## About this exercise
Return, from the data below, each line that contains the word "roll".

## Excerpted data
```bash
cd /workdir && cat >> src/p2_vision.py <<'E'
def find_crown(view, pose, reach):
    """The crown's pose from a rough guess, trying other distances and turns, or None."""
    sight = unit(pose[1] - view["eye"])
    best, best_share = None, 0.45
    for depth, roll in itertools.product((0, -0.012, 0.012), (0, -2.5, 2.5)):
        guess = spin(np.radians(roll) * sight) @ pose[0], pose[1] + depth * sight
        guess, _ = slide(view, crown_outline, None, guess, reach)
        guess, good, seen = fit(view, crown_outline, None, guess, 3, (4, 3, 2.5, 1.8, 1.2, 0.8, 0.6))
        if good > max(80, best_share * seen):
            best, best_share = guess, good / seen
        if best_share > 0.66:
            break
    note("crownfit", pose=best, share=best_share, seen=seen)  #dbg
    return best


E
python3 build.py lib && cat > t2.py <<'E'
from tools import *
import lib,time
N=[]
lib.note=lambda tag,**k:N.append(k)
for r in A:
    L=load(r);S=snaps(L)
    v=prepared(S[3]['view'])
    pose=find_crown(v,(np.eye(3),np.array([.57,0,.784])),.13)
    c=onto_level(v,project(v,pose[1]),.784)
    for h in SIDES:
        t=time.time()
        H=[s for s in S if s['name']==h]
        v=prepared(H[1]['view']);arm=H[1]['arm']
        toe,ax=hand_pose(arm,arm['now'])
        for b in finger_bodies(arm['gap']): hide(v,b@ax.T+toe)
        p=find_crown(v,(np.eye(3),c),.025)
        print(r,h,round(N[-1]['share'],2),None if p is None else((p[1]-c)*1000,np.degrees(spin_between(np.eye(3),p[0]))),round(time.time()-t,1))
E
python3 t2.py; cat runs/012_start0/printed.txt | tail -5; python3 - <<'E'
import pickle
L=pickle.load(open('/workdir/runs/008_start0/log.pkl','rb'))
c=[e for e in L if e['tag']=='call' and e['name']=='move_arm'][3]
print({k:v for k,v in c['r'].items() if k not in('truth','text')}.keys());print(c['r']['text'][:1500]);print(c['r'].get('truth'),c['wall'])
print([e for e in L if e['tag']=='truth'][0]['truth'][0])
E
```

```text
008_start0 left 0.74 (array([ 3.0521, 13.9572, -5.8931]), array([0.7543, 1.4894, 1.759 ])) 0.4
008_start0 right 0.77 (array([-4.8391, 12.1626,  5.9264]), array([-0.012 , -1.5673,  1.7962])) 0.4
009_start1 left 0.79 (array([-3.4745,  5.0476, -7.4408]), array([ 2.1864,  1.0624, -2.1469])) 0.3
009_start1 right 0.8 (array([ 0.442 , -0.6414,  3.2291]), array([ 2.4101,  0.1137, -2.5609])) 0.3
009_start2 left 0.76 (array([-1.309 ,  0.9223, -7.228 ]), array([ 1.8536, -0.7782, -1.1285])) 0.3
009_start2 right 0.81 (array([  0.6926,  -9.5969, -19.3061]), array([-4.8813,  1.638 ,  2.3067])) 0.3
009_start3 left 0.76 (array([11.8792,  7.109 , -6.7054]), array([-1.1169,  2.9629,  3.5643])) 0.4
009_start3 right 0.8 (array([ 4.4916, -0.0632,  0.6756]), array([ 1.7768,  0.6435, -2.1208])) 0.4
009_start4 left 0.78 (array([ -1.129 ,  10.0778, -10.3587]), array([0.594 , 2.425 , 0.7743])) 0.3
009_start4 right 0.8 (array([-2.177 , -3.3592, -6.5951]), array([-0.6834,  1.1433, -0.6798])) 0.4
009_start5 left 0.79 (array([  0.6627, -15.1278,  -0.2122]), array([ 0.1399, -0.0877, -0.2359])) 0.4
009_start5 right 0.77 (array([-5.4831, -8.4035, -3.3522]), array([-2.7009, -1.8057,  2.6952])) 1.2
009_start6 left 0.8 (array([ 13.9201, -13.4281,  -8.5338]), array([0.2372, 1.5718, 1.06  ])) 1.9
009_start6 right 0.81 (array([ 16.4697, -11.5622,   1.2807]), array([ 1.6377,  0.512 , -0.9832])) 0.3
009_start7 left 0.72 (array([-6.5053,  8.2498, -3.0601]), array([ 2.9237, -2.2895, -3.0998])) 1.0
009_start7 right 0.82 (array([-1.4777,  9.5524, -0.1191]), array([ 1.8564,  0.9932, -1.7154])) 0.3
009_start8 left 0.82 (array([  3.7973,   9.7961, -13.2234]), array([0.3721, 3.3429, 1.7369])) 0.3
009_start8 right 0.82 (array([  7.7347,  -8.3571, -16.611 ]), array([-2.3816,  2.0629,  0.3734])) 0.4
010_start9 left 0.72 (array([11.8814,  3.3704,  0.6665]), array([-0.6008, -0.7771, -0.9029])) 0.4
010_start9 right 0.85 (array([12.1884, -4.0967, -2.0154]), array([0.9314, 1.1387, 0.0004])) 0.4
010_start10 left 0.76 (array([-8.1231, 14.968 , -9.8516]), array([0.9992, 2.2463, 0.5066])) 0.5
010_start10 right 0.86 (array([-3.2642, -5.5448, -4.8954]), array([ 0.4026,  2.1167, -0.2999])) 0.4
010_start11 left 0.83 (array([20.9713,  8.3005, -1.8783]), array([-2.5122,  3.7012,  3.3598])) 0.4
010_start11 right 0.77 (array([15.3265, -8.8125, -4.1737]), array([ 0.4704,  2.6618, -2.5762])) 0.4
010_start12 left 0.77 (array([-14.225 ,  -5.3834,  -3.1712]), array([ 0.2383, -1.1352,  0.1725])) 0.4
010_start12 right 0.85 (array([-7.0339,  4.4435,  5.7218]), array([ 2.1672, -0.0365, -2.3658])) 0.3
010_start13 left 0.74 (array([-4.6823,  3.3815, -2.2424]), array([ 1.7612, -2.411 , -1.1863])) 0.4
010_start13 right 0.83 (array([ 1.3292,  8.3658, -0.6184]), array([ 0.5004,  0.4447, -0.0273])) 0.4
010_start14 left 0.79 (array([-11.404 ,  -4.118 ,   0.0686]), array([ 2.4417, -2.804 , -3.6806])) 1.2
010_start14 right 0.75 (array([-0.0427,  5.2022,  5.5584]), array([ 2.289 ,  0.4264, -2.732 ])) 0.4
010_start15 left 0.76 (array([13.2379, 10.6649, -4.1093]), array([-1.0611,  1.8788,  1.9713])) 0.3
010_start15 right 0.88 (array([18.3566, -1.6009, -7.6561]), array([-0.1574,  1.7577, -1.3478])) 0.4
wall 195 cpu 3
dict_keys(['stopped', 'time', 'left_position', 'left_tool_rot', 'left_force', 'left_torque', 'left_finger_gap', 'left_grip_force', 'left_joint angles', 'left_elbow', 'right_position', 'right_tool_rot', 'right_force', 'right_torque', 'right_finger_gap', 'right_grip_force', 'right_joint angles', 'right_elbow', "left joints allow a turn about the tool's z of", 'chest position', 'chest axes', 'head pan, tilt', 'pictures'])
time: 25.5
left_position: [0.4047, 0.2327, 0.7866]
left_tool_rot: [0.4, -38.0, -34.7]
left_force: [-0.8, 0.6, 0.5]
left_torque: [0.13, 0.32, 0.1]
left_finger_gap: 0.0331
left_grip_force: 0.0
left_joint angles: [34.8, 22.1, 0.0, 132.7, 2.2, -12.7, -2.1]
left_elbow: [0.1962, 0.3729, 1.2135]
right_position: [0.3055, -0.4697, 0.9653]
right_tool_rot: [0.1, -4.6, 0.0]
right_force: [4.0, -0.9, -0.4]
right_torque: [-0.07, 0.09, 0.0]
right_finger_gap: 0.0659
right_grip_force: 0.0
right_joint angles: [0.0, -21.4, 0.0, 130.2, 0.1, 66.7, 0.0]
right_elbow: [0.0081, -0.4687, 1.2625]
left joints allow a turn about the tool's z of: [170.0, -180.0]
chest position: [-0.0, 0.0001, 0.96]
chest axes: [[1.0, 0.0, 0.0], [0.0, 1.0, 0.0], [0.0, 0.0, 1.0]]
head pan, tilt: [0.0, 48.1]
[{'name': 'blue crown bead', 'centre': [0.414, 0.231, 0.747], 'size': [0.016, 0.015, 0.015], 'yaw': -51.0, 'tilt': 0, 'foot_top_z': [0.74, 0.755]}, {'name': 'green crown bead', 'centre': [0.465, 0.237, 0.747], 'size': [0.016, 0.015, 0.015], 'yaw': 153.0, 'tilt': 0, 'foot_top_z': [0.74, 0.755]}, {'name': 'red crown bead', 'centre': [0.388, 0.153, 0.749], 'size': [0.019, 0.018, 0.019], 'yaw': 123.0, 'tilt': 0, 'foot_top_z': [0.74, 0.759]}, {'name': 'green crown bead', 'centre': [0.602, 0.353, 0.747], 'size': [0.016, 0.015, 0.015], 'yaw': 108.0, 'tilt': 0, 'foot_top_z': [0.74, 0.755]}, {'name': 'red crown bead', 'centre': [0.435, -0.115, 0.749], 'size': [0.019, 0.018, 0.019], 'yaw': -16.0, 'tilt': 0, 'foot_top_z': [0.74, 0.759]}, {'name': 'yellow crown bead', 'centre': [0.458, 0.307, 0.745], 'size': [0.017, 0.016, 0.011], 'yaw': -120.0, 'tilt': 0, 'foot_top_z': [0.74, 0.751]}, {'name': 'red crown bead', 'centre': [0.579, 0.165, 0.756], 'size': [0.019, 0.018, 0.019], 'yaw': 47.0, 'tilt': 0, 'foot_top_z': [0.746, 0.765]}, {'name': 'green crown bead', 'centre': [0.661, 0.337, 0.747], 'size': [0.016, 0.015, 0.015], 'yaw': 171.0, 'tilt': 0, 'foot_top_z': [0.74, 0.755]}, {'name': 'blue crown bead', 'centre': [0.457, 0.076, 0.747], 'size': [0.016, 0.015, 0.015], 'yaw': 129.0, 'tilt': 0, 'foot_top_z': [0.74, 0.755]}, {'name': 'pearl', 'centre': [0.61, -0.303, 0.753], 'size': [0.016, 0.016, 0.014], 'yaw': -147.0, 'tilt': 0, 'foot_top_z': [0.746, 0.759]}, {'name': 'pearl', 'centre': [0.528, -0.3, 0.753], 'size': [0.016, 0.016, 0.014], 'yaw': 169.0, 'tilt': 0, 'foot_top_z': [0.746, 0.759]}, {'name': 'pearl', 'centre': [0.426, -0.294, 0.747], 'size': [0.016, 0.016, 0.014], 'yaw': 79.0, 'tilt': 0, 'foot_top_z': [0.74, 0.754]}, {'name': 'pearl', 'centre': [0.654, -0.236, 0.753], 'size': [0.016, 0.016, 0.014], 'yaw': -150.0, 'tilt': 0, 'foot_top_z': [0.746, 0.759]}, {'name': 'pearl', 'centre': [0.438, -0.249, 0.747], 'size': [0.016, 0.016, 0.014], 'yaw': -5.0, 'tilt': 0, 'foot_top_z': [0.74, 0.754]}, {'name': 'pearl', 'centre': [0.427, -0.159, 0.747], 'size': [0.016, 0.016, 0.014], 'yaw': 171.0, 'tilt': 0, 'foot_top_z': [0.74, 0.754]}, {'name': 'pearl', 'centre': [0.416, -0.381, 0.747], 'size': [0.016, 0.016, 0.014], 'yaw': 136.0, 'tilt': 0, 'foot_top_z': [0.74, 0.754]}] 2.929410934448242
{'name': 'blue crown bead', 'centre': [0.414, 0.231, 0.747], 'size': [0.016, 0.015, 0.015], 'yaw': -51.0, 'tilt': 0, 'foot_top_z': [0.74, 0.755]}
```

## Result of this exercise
    for depth, roll in itertools.product((0, -0.012, 0.012), (0, -2.5, 2.5)):
        guess = spin(np.radians(roll) * sight) @ pose[0], pose[1] + depth * sight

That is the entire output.